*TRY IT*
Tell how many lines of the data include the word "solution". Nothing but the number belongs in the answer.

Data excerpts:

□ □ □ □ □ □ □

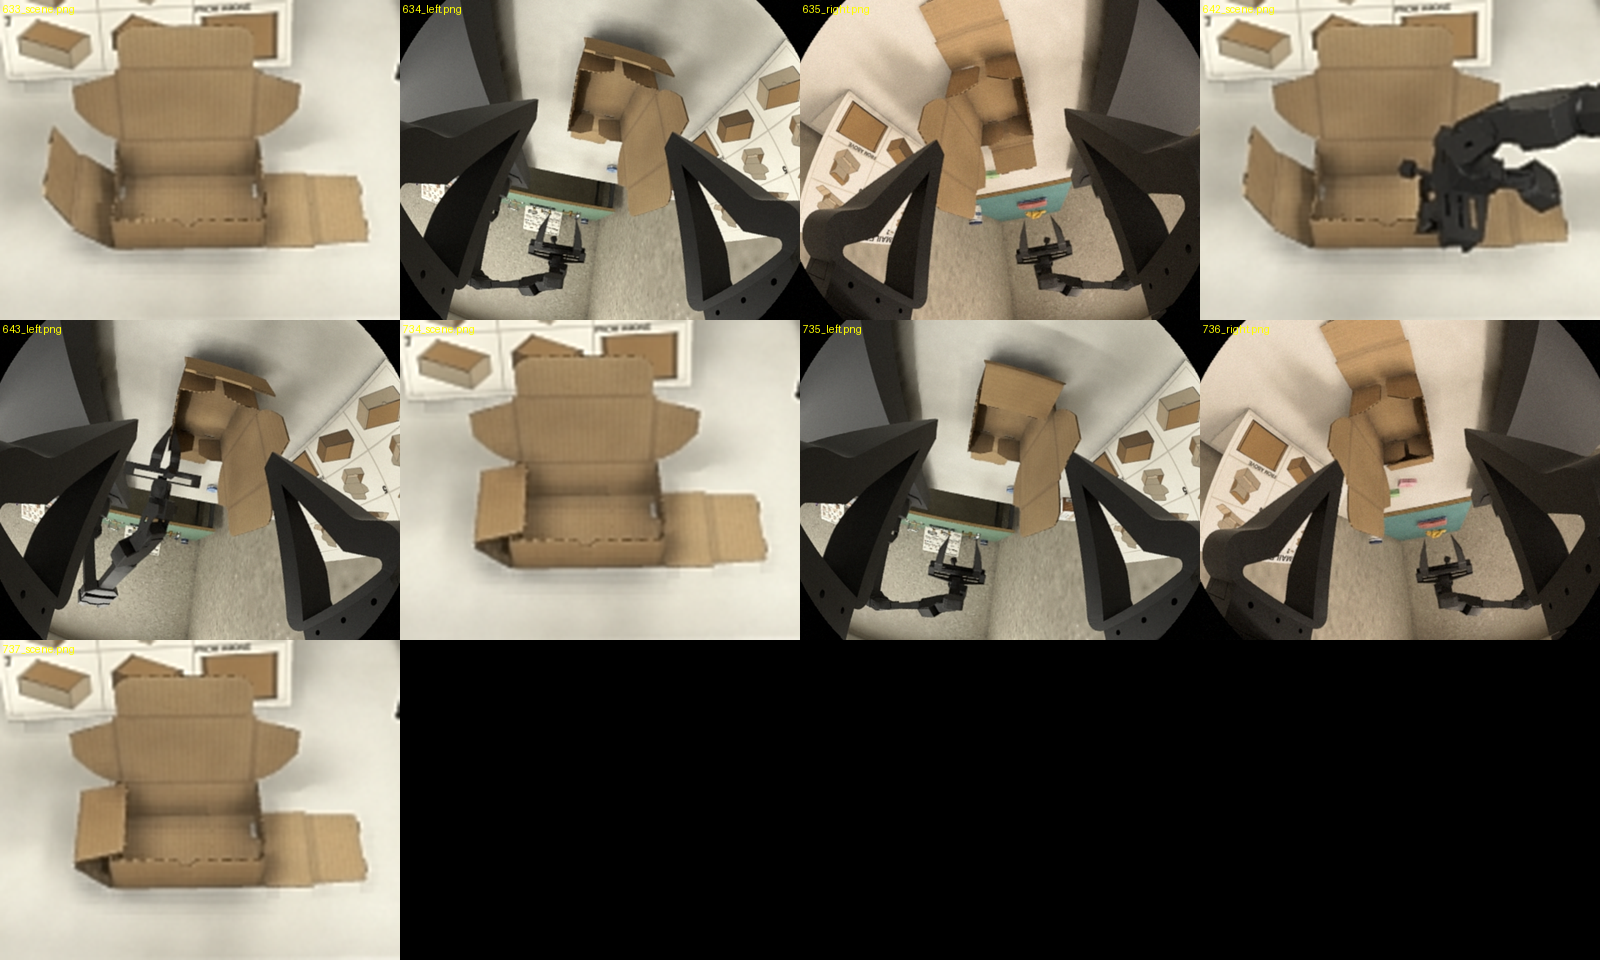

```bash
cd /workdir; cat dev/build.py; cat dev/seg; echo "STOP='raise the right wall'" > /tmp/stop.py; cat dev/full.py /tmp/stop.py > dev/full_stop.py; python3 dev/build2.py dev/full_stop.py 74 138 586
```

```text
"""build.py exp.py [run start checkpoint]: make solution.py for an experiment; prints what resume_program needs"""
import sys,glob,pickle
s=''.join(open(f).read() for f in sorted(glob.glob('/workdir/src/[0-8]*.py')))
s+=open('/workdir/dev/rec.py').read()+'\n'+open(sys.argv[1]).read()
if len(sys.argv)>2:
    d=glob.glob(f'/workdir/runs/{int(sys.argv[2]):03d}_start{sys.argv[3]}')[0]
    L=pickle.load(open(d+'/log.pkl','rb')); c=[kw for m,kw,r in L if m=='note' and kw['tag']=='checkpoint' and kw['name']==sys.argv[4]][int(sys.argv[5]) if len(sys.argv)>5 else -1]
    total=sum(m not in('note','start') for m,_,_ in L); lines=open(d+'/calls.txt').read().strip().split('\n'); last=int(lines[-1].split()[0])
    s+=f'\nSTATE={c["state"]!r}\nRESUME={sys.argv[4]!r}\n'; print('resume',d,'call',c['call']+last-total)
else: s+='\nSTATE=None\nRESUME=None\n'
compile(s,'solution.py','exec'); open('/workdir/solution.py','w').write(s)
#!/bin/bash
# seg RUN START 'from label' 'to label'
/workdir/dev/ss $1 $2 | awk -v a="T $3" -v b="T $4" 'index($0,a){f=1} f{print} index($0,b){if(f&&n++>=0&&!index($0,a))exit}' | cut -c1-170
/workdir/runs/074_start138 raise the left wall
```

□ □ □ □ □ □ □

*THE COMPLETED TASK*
2